South Africa's Q2 2024 Economic (GDP) Growth
Economic growth in South Africa has started to recover, albeit slowly
Key Takeaways from South Africa's Q2 2024 Economic Growth
- South Africa’s GDP grew by 0.4% in the second quarter of 2024, improving from a revised -0.1% growth in the first quarter.
- The finance, real estate, and business services sectors were major contributors, growing by 1.3% and adding 0.3 percentage points to GDP growth. The trade, catering, and accommodation industry increased by 1.2%, while the manufacturing sector rose by 1.1%, with significant contributions from motor vehicles, parts, food and beverages, and basic metals. However, the transport, storage, and communication sector and the agriculture, forestry, and fishing sector both declined, detracting from GDP growth.
- Final household consumption expenditure (HFCE) rose by 1.4%
- Final consumption expenditure increased by 1.0%, although gross fixed capital formation declined by 1.4%.
- There was a significant build-up in inventories, with a seasonally adjusted and annualised increase of R9.6 billion.
Economic Growth in South Africa: Q2 2024
GDP growth and sector contributions
South Africa’s gross domestic product (GDP) grew by 0.4% in the second quarter of 2024, an improvement from the stagnant (revised) -0.1% growth in the first quarter. The finance, real estate, and business services sectors were significant contributors, increasing by 1.3% and adding 0.3 percentage points to the overall GDP growth. Specific economic activities like financial intermediation, real estate, and other business services saw increased activity. The trade, catering, and accommodation industry also saw a rise of 1.2%, contributing 0.1 percentage points, reflecting increased activities in wholesale, retail trade, and accommodation.
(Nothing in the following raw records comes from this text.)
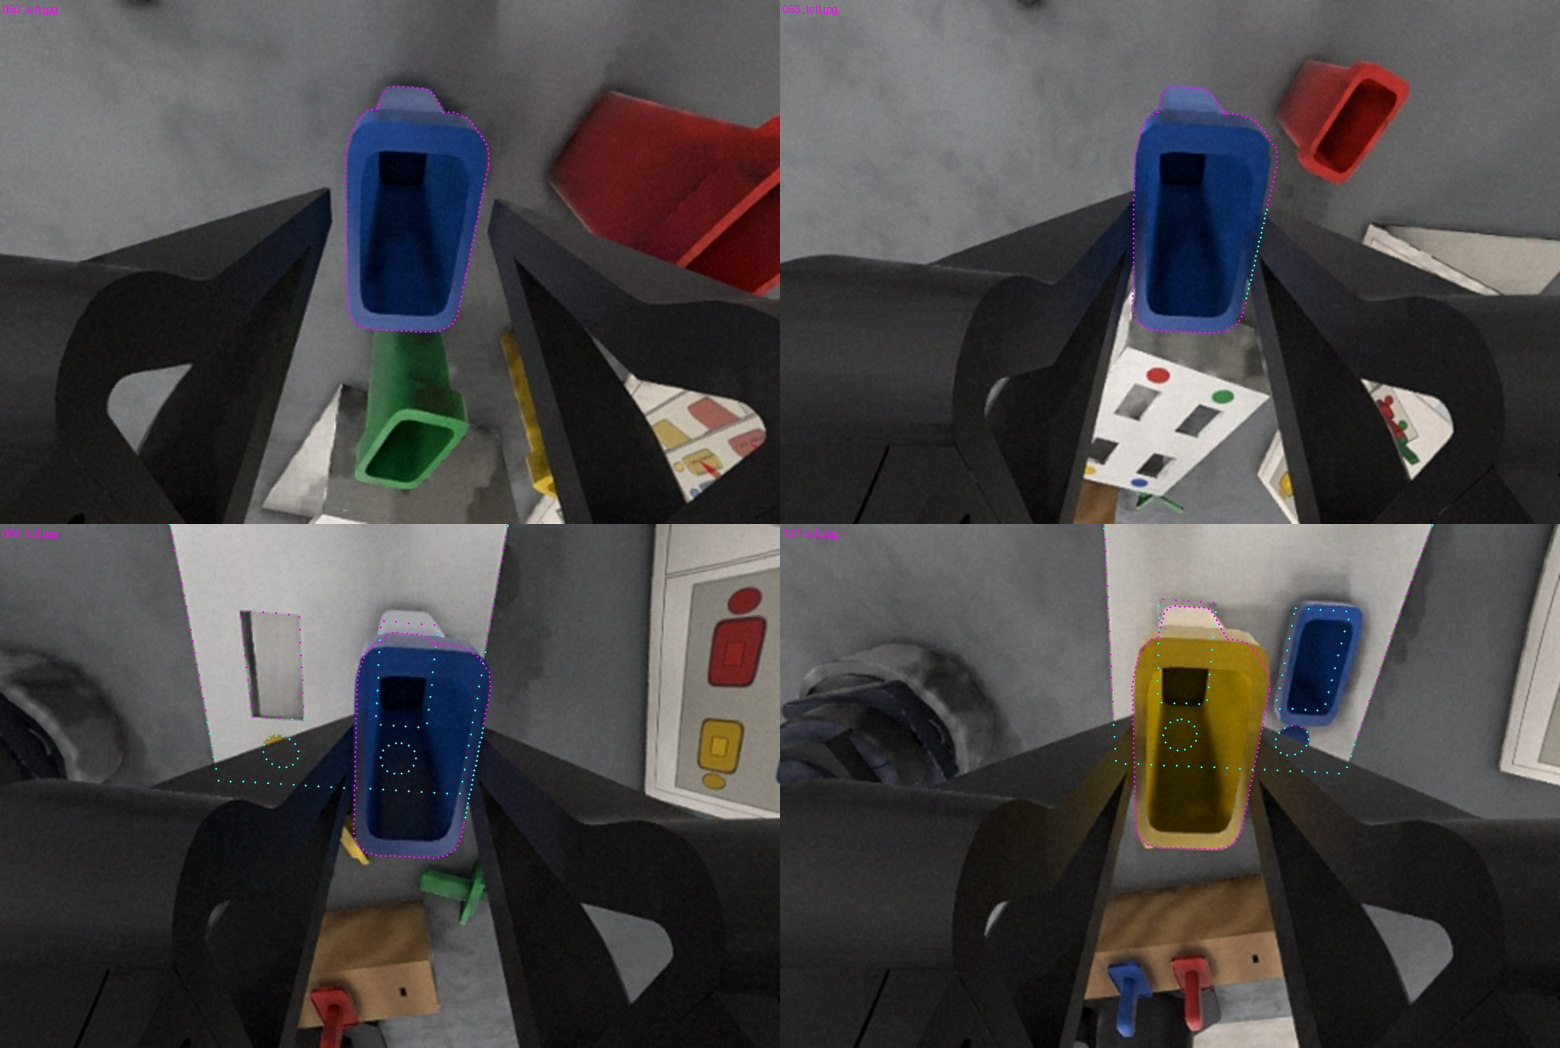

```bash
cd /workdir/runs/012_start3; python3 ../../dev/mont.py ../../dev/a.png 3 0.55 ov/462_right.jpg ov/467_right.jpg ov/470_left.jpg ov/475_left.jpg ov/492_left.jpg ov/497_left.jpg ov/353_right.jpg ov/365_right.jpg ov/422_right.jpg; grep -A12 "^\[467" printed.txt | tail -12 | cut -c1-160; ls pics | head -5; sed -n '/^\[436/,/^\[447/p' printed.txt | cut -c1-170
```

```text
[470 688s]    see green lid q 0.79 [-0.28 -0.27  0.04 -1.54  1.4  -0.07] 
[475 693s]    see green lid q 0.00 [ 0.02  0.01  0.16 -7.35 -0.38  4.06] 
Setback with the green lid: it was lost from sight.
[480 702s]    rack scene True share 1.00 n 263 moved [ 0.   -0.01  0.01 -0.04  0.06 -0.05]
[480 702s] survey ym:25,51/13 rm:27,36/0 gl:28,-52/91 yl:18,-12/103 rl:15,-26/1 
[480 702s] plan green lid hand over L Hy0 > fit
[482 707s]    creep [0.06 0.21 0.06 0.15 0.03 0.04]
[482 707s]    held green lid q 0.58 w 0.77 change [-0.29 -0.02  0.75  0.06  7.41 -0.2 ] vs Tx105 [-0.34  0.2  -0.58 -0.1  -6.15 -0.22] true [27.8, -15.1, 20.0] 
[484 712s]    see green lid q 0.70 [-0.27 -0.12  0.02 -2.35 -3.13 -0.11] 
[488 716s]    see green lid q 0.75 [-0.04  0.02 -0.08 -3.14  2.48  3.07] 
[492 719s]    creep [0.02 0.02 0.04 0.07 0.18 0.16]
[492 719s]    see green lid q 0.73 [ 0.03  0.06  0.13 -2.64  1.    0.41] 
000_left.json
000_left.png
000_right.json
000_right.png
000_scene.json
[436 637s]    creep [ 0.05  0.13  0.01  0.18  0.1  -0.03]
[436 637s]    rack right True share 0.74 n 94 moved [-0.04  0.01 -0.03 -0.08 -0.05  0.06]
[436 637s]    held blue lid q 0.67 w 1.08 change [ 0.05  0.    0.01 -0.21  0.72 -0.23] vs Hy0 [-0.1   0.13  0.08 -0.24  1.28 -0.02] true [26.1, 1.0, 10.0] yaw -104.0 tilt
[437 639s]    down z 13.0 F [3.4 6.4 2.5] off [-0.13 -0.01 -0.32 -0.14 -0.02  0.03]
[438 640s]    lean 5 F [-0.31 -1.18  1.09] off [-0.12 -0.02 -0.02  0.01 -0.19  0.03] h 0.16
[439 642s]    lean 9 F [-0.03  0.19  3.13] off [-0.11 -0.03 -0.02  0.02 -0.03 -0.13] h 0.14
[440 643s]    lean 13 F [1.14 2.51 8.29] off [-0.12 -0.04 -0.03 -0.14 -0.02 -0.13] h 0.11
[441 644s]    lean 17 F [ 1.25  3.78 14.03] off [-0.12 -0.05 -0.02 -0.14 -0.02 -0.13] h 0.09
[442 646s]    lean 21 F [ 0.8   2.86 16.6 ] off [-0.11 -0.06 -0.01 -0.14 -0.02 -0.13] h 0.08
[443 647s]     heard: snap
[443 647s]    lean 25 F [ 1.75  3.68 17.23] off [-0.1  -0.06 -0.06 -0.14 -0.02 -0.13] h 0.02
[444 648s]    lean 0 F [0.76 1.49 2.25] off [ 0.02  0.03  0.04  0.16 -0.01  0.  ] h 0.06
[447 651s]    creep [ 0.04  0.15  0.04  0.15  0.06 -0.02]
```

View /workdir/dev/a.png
The manufacturing sector, contributing 1.1%, saw growth in six out of ten divisions, notably in motor vehicles, parts and accessories, food and beverages, and basic metals. The electricity, gas, and water sectors grew by 3.1%, adding another 0.1 percentage points, driven by increases in production and consumption. However, the transport, storage, and communication sector decreased by 2.2%, detracting 0.2 percentage points, mainly due to lower land transport and support services activities. The agriculture, forestry, and fishing sector also declined by 2.1%, contributing negatively by 0.1 percentage points.
Expenditure on GDP
In terms of expenditure, real GDP increased by 0.5% in the second quarter, bouncing back from a 0.1% decrease in the first quarter.
Household final consumption expenditure (HFCE) rose by 1.4%, contributing 0.9 percentage points to overall growth. The highest growth rates within HFCE were observed in services and semi-durable goods categories, especially in expenditures on clothing, footwear, and food and non-alcoholic beverages.
Final consumption expenditure by the government increased by 1.0%, adding 0.2 percentage points, driven by higher purchases of goods and services and employee compensation. However, gross fixed capital formation decreased by 1.4%, subtracting 0.2 percentage points from GDP growth. The decline was primarily due to reductions in other assets, construction works, and machinery, and other equipment.
Trade and inventory impact
Inventories saw a significant build-up with a seasonally adjusted and annualised increase of R9.6 billion. This was driven by substantial contributions from the trade, catering and accommodation, manufacturing, finance, real estate, and business services sectors. However, net exports contributed negatively to GDP expenditure as exports of goods and services decreased by 0.4%, influenced by lower trade in vegetable products, mineral products, and vehicles. In contrast, imports increased by 1.7%, driven by higher trade in vehicles, mineral products, and textiles.
Overall, South Africa's economy exhibited mixed signals with some sectors showing significant growth and others facing declines.